As the days, weeks, and months go by, you’re still here. How can that be? You thought that without your person, life could not continue. The sun would stop in the sky, the seasons would pause, and traffic would freeze-frame. The universe would call a timeout to correct its error or at least provide a long moment of silence (nip it, birds).

But the sun didn’t stop, the seasons continued, the birds kept singing, and traffic crawled or raced on. Meanwhile, you, despite all your internal predictions, unexpectedly and thankfully continue to live.

Living is haunted now. You thought your person was totally gone, but they won’t and don’t go away. The memories sneak through your cracks or sometimes slap you in the face. They show up in dreams, in birds in the backyard, and in TV commercials. Often the presence of their absence feels like a weight sitting on your chest. But you notice that other times their presence is a balm, a warm blanket, or a needed inspiration or kick in the pants.

Questions follow you and pester for a response: What did they mean to you when they were alive? How did they make your life better? Did they also sometimes make your life harder? What do you want and need them to mean to you now? What did you mean to them and how did you make their life better? How do you want them to accompany you in your days going forward?

How in the world can you wrestle with these questions when it feels like you have nothing left? Yet, that is exactly what you do.

Life, and death, can be full of mystery, as is the reality that you continue to find ways to continue life and living.
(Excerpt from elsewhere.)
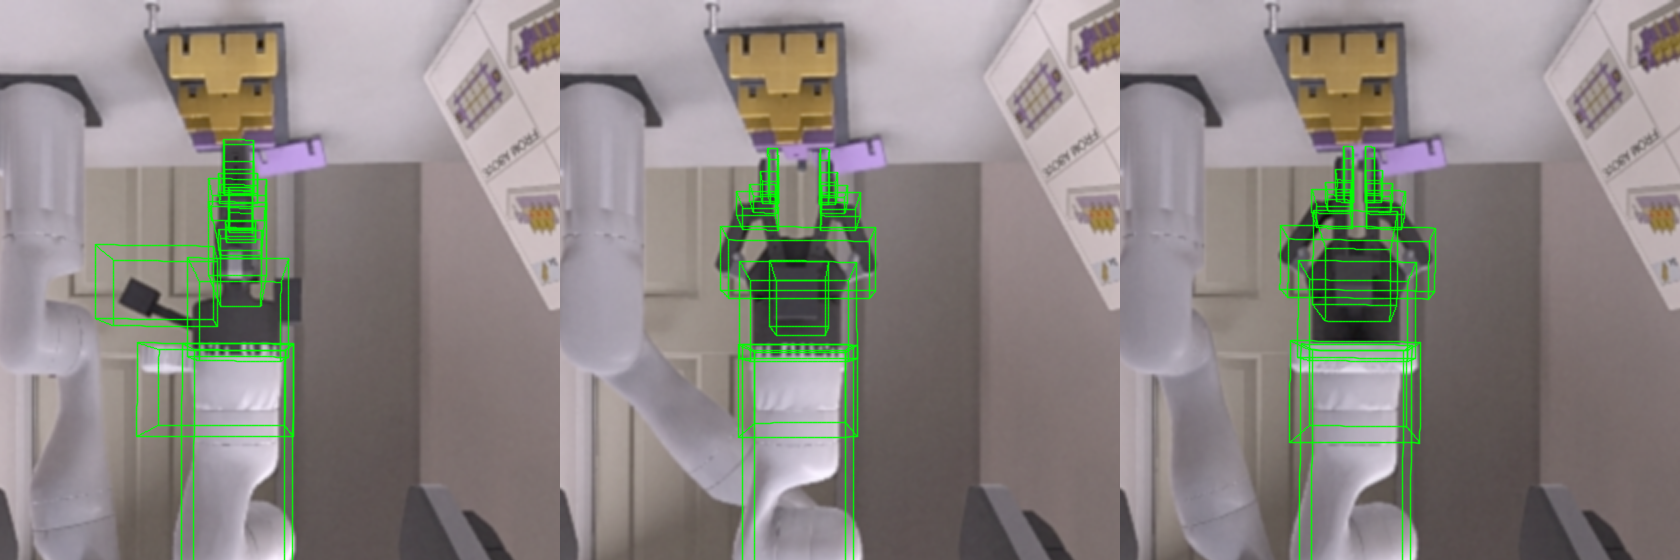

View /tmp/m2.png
And that is a grateful something when it feels like you have nothing left.

 

Greg Adams

 

Greg Adams

Greg Adams is a social worker at Arkansas Children's Hospital (ACH) where he coordinates the Center for Good Mourning, a grief support and outreach program, and works with bereavement support for staff who are exposed to suffering and loss. His past experience at ACH includes ten years in pediatric oncology and 9 years in pediatric palliative care. He has written for and edited The Mourning News, an electronic grief/loss newsletter, since its beginning in 2004. Greg is also an adjunct professor in the University of Arkansas-Little Rock Graduate School of Social Work where he teaches a grief/loss elective and students are told that while the class is elective, grief and loss are not. In 1985, Greg graduated from Baylor University majoring in social work and religion, and he earned a Masters in Social Work from the University of Missouri in 1986. One answer to the question of how he got into the work of grief and death education is that his father was an educator and his mother grew up in the residence part of a funeral home where her father was a funeral director. After growing up in a couple small towns in Missouri south of St. Louis, Greg has lived in Little Rock since 1987. He married a Little Rock native in 1986 and his wife is an early childhood special educator and consultant. Together they have two adult children. Along with his experience in the hospital with death and dying and with working with grieving people of all ages, personal experiences with death and loss have been very impacting and influential. In 1988, Greg’s father-in-law died of an unexpected suicide. In 1996, Greg and his wife lost a child in mid-pregnancy to anencephaly (no brain developed). Greg’s mother died on hospice with cancer in 2008 and his father died after the family decided to stop the ventilator after a devastating episode of sepsis and pneumonia in 2015. Greg has a variety of interests and activities—including slow running, reading, sports, public education, religion, politics, and diversity issues—and is active in his church and community. He is honored to have the opportunity to be a contributor for Open to Hope.